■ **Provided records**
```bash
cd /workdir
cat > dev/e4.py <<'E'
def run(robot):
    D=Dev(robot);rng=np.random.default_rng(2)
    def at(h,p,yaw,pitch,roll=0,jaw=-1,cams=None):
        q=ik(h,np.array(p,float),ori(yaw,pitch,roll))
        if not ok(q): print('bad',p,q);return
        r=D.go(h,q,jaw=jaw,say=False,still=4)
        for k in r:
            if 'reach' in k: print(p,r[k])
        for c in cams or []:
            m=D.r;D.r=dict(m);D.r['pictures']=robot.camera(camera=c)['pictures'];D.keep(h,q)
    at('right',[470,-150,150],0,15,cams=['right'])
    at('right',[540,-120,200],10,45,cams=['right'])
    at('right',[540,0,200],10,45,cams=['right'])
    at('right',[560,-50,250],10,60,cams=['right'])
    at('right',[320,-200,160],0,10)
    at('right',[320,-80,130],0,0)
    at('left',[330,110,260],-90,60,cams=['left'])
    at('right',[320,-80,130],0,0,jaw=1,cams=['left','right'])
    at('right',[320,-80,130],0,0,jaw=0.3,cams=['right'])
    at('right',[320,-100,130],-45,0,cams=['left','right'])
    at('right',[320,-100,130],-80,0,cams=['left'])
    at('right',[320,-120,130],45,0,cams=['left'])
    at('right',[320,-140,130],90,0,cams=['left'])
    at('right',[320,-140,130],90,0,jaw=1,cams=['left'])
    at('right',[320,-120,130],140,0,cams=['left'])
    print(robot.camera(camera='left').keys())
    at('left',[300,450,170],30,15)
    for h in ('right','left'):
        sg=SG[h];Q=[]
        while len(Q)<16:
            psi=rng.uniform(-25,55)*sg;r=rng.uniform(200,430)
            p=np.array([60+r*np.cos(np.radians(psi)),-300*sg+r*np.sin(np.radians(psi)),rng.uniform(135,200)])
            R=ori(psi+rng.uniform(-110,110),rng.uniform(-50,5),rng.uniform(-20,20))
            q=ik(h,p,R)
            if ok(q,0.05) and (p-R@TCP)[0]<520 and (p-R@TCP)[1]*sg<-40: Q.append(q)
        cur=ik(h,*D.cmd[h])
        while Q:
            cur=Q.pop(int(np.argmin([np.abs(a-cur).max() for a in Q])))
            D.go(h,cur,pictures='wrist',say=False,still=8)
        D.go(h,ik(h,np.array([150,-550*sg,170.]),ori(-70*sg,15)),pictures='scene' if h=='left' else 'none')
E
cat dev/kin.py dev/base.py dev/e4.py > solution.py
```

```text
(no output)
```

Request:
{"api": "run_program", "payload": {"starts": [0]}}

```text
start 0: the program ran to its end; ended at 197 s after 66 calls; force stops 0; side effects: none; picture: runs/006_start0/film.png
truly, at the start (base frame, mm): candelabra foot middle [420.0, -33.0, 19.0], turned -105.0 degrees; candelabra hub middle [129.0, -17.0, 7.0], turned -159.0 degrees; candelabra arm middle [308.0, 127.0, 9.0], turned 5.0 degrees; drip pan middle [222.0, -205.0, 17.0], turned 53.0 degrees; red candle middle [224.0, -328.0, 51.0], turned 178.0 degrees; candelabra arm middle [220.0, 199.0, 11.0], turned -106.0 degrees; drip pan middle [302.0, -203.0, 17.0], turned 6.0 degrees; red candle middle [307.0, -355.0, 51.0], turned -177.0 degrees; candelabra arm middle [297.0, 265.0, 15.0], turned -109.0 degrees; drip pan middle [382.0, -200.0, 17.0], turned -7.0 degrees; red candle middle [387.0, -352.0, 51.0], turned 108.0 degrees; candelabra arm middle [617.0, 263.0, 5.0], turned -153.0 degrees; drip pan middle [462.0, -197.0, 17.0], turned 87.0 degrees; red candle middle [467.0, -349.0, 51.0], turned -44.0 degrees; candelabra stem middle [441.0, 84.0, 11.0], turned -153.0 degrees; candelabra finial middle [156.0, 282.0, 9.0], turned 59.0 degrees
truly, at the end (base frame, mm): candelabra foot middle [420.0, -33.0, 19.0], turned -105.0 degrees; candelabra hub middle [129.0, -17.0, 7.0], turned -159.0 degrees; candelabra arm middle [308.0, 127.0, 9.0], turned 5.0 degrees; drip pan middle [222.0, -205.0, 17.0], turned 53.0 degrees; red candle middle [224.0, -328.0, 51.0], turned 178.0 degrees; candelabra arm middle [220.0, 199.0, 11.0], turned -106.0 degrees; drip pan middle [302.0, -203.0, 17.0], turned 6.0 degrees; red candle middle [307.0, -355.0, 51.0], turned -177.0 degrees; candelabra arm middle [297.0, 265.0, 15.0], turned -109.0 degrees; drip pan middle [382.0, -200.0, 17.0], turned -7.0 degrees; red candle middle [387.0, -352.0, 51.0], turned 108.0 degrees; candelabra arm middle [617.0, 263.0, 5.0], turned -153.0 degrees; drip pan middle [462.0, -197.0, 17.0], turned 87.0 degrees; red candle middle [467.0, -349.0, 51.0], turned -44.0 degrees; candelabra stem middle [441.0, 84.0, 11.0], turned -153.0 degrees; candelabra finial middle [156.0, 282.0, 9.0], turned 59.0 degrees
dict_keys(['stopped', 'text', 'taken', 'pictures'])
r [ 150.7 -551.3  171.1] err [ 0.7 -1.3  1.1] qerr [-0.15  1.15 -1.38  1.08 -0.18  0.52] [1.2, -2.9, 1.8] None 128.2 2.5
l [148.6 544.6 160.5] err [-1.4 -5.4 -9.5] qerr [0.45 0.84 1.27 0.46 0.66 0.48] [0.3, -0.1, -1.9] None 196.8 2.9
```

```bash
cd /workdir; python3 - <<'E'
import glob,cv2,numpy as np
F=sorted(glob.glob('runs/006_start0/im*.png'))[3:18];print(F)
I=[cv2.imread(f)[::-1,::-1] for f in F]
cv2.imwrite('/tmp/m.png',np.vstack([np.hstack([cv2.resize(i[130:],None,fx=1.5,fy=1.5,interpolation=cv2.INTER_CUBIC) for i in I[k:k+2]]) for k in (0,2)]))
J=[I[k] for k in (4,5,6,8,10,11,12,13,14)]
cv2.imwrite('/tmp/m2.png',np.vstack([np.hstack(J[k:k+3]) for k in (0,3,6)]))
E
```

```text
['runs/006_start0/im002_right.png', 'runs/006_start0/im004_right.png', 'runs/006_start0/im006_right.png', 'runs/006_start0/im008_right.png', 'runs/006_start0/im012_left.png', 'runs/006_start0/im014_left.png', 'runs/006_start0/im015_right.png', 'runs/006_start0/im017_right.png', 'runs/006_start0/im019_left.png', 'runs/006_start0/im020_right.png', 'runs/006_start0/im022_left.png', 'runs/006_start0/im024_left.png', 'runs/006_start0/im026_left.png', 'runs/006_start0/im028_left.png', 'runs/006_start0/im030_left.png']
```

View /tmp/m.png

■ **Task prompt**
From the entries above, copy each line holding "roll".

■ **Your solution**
    def at(h,p,yaw,pitch,roll=0,jaw=-1,cams=None):
        q=ik(h,np.array(p,float),ori(yaw,pitch,roll))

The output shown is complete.